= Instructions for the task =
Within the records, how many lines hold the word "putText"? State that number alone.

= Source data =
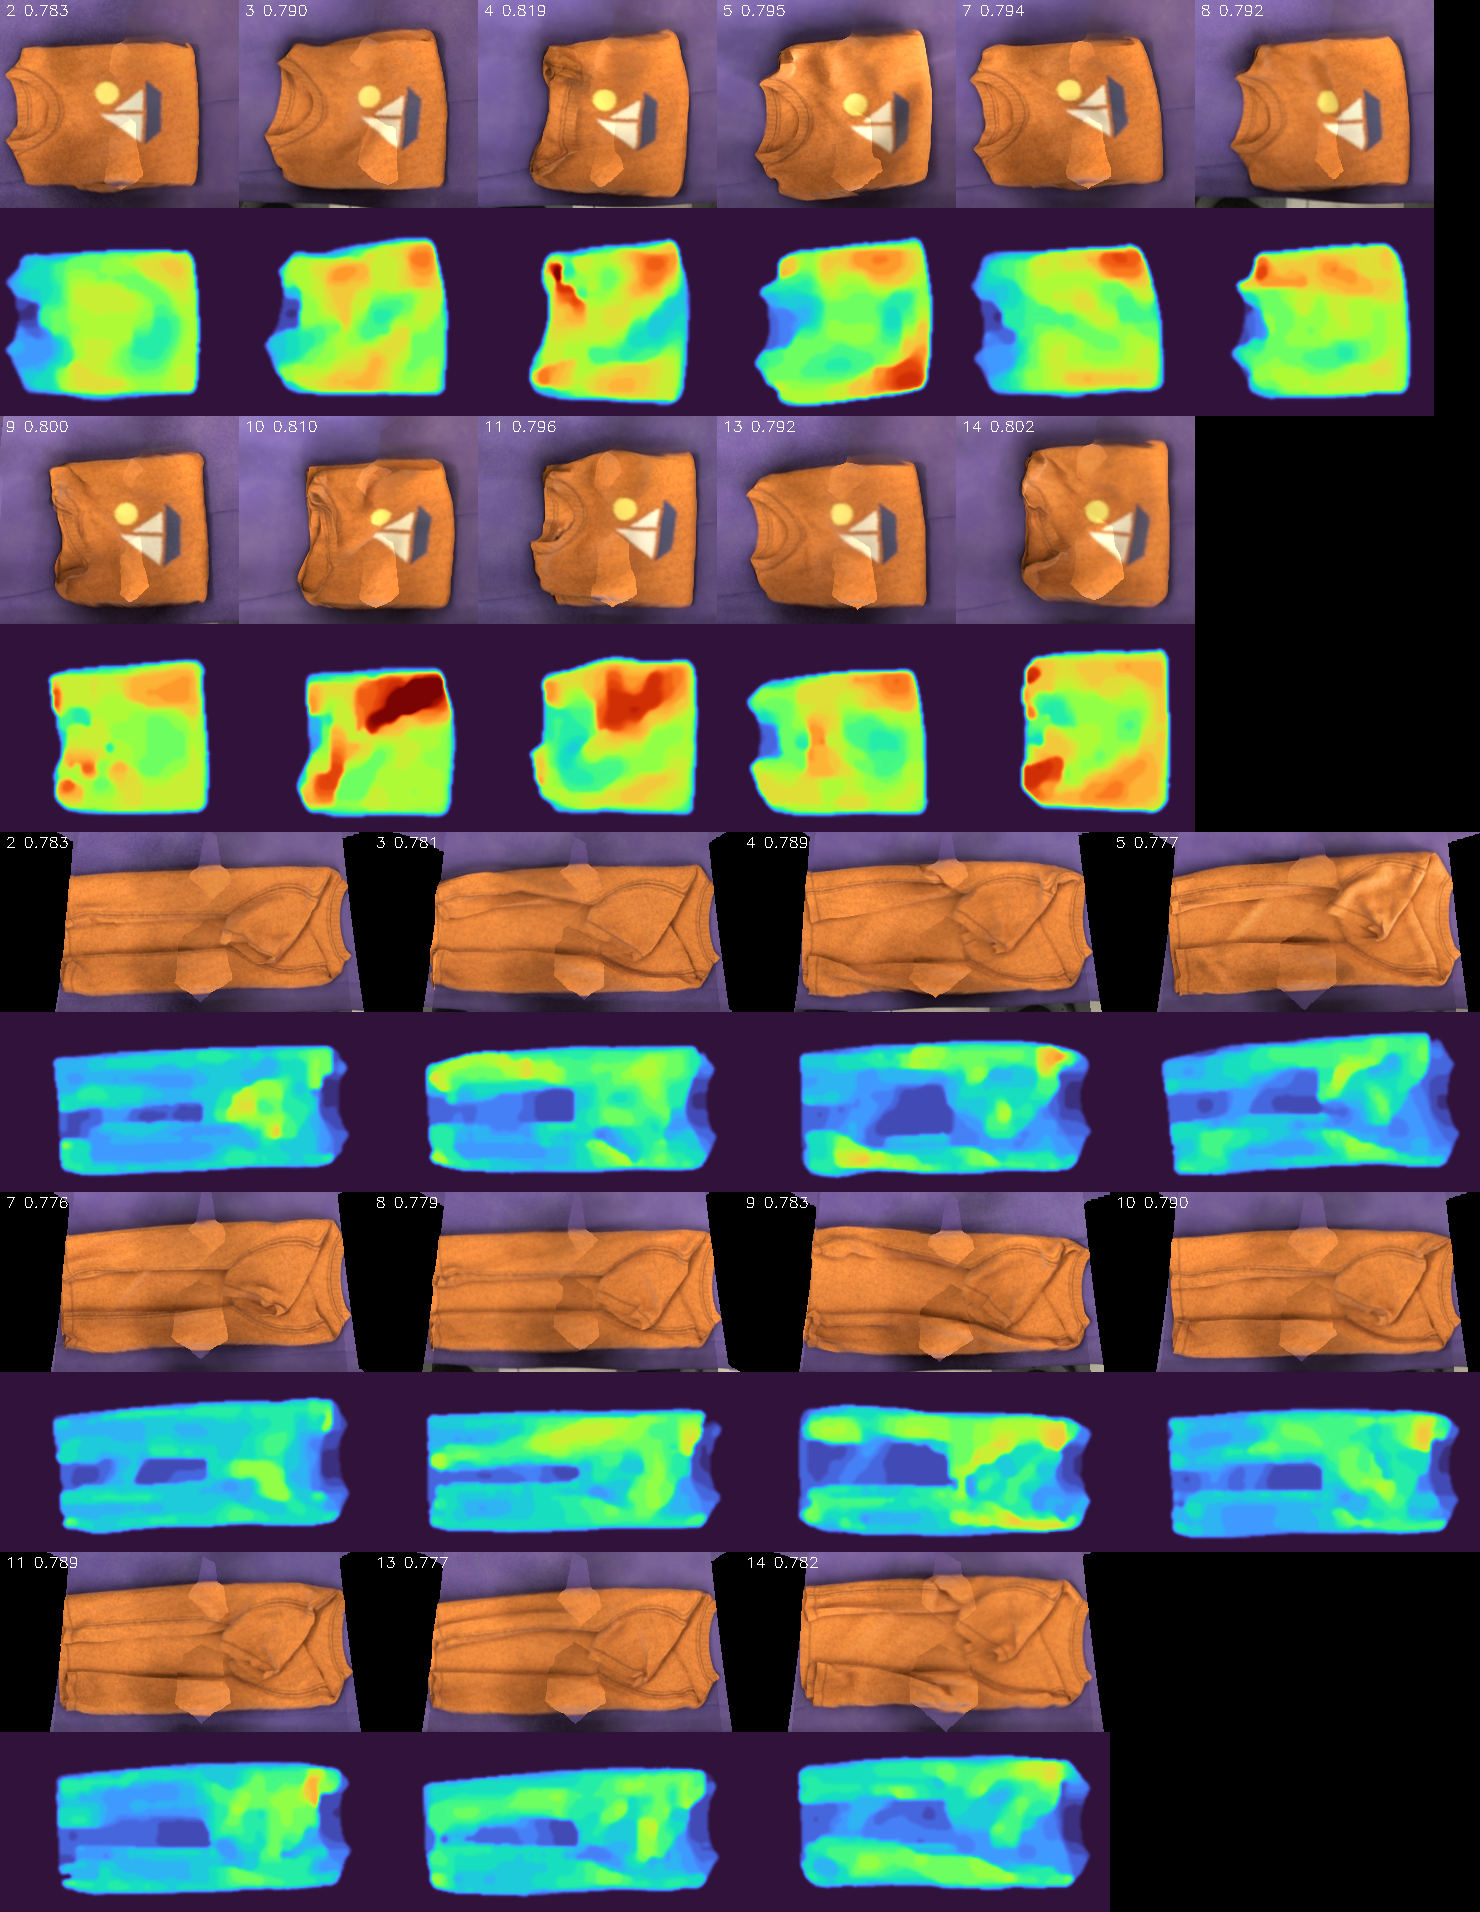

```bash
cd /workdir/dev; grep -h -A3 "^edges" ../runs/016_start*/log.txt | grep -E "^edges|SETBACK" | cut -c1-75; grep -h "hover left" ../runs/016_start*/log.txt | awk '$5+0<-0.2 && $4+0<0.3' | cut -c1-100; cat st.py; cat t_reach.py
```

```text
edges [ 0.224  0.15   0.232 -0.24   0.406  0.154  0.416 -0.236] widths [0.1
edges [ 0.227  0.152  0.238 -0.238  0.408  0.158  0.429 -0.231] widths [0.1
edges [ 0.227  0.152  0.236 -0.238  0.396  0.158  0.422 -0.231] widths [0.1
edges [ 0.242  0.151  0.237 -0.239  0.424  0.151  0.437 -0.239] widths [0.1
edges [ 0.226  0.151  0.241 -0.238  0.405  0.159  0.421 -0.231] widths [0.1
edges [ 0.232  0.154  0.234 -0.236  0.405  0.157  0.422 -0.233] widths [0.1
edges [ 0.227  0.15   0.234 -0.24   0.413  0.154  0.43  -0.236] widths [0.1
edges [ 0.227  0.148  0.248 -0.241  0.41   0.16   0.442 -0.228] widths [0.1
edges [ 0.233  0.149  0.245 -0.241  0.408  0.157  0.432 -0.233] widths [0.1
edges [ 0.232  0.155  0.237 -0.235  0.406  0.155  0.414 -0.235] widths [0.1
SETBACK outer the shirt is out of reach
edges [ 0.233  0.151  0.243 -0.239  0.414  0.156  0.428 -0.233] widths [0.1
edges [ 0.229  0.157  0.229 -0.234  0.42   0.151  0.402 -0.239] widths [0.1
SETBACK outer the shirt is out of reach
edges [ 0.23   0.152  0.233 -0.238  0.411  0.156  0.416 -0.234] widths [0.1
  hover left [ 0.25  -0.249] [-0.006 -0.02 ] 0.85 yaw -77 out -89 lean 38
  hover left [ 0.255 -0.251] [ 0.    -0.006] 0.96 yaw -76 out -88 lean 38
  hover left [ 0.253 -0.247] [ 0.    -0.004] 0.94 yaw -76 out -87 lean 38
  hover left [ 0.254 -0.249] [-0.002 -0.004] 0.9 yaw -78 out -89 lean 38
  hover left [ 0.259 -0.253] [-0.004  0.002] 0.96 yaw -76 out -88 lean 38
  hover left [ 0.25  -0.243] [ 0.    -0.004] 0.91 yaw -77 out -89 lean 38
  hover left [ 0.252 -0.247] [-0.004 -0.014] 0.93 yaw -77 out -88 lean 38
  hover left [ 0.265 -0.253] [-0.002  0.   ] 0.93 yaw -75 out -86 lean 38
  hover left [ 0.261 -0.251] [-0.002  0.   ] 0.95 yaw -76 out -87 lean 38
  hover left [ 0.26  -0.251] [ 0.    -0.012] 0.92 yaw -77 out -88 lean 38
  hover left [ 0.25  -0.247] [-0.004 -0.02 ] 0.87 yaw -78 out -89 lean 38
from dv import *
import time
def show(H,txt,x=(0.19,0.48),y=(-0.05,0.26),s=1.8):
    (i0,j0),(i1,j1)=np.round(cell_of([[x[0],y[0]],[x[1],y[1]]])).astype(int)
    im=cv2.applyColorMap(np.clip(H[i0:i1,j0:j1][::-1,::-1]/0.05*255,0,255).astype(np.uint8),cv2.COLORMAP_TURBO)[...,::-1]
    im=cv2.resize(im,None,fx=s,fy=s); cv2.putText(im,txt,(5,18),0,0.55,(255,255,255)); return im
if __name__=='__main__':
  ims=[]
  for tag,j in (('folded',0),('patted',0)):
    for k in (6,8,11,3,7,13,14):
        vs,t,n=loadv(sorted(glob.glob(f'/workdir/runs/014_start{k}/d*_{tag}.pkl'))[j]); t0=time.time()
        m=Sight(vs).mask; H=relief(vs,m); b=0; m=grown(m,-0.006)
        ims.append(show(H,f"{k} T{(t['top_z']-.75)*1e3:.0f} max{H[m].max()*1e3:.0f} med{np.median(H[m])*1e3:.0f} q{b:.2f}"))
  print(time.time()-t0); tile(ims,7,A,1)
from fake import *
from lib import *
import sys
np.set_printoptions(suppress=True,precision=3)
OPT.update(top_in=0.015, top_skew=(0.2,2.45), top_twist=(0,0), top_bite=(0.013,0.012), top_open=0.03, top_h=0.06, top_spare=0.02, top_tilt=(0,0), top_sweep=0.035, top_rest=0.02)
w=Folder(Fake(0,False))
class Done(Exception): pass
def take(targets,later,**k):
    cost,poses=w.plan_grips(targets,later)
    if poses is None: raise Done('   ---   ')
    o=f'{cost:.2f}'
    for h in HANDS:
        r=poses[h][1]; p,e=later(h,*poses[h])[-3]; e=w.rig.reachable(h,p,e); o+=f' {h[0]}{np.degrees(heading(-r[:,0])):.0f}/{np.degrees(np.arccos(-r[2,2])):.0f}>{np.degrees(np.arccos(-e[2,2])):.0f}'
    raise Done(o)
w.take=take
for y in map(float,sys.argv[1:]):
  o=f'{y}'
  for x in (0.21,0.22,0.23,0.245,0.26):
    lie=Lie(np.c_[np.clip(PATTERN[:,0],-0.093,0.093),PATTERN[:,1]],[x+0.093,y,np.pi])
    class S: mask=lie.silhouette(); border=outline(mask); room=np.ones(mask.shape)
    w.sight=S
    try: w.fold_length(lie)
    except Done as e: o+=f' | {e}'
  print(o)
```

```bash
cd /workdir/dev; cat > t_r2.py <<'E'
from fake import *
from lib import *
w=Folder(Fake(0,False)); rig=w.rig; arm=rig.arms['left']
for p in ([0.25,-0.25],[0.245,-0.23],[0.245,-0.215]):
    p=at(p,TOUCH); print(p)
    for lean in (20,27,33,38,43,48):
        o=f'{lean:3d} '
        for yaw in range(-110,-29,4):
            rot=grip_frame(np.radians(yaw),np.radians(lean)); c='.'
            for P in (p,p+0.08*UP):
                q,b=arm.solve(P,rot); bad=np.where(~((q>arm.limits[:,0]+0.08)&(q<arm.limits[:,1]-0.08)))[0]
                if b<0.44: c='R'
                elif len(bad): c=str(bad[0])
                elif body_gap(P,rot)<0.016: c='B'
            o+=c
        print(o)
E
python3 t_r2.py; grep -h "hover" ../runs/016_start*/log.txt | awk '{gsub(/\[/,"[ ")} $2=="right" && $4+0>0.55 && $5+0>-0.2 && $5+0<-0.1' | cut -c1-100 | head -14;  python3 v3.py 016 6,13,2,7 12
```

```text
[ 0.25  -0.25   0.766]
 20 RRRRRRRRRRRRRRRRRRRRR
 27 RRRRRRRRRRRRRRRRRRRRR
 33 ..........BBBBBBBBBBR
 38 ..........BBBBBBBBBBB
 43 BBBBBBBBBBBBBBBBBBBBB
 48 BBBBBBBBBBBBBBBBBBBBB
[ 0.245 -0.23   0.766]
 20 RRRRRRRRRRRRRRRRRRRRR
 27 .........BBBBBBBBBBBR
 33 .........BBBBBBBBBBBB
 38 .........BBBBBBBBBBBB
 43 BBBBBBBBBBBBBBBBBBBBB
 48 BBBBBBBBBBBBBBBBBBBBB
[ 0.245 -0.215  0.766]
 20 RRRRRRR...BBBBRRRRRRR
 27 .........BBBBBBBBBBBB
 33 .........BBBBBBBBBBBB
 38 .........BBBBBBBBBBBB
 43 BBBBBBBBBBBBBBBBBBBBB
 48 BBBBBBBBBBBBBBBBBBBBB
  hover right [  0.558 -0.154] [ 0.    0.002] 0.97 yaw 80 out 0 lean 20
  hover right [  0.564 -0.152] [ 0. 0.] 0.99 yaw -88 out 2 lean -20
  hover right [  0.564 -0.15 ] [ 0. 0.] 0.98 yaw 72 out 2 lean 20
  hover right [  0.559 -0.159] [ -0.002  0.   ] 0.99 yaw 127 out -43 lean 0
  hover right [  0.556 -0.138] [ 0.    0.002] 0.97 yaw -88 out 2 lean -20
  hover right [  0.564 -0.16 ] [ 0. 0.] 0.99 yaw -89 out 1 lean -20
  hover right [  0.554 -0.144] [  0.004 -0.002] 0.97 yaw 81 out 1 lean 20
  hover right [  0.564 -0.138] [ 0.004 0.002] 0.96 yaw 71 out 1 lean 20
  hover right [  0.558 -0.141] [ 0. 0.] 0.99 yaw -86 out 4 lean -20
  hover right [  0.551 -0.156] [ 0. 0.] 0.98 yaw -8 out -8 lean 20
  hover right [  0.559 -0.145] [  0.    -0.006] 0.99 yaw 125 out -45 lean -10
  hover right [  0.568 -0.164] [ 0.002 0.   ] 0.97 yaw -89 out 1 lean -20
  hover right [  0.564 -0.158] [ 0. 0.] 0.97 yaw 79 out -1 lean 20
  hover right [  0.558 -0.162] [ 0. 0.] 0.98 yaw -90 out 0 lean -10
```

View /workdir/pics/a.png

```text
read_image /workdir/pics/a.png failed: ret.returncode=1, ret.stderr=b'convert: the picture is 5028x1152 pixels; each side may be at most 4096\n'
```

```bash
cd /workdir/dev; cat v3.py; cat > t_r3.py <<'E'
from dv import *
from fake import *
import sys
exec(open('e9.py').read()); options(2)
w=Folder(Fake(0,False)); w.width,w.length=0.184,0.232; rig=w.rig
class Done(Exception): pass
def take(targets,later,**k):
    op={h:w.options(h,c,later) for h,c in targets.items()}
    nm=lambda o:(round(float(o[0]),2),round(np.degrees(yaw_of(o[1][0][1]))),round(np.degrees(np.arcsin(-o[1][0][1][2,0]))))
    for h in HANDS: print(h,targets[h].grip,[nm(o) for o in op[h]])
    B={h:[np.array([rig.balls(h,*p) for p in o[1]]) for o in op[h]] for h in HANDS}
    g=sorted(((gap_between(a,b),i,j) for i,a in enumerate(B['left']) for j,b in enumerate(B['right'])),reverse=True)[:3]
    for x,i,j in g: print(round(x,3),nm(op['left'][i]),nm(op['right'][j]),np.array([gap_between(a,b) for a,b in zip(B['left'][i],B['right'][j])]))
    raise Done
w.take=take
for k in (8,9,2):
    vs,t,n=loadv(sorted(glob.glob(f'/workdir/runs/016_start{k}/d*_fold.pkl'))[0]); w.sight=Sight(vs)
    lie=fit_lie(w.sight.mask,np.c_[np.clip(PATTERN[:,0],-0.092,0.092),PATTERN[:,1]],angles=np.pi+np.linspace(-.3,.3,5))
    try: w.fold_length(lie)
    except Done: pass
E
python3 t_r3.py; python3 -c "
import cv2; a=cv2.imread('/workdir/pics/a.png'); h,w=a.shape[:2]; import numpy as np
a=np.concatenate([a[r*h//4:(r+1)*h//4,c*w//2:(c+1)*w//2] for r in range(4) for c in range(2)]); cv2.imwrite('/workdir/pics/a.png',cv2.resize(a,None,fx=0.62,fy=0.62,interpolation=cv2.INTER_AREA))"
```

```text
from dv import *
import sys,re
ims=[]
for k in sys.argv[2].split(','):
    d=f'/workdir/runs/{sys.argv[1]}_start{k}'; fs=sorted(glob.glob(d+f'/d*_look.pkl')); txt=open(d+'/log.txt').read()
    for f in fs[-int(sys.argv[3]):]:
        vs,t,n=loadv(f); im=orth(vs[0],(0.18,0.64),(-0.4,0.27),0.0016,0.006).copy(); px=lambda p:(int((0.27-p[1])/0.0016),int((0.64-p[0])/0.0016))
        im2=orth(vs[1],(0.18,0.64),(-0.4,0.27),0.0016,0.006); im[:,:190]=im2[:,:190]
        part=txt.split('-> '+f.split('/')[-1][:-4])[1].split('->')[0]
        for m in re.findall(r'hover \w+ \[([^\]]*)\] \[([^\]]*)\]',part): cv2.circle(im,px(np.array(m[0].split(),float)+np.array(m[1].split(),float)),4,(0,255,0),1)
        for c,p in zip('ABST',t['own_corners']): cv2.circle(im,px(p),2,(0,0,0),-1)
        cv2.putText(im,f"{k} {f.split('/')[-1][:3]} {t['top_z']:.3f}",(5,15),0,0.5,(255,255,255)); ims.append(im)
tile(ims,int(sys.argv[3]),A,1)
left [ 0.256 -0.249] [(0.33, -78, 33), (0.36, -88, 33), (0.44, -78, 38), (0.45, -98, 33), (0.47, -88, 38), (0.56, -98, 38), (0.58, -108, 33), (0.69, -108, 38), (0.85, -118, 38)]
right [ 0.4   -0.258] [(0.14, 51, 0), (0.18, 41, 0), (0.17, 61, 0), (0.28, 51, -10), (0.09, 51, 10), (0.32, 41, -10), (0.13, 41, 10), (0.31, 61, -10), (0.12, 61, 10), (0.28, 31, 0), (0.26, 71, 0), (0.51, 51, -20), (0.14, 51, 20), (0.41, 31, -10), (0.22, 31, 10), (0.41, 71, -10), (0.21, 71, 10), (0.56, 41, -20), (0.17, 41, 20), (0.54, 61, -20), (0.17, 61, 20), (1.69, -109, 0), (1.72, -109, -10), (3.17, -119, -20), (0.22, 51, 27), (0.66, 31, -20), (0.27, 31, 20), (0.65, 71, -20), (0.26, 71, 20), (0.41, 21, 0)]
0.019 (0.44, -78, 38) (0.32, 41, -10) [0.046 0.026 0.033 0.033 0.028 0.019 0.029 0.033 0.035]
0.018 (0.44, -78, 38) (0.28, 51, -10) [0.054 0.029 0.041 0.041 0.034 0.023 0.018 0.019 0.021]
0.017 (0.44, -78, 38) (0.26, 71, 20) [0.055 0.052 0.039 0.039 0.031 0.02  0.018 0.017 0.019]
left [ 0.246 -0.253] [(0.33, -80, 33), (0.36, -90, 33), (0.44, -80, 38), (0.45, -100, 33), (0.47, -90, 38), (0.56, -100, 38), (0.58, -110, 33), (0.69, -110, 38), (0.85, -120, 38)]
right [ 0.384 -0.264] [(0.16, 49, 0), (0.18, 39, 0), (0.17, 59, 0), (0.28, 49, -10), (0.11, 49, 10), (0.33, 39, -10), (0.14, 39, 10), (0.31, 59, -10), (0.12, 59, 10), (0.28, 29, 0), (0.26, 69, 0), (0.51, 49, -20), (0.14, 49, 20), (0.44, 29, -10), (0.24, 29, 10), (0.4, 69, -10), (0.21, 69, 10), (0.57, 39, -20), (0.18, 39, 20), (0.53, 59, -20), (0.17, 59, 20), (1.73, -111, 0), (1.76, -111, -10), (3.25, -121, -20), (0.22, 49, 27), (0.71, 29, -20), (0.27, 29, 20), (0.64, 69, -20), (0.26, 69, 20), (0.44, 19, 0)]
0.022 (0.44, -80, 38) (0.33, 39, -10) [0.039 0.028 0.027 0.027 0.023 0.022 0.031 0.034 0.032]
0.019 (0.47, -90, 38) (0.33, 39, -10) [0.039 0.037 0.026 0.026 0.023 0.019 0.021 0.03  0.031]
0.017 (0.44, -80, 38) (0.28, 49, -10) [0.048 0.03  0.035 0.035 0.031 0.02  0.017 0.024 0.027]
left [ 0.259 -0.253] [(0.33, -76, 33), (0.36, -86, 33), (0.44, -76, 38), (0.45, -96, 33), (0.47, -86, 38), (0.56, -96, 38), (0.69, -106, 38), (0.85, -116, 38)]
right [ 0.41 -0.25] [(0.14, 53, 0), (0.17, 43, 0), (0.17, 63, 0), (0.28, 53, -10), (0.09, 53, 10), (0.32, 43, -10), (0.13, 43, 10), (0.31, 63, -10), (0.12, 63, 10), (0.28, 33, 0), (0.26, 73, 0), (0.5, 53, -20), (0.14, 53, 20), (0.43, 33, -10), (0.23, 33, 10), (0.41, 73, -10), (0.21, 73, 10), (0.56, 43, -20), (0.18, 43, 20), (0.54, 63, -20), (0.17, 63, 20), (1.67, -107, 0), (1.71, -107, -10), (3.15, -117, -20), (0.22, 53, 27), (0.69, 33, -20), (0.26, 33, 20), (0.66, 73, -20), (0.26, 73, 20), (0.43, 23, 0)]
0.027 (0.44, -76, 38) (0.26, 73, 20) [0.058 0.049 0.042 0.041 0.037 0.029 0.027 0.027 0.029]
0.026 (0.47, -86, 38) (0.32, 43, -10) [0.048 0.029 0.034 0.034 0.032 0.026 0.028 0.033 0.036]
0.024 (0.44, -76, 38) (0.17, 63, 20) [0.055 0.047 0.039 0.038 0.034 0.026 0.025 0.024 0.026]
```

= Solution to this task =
2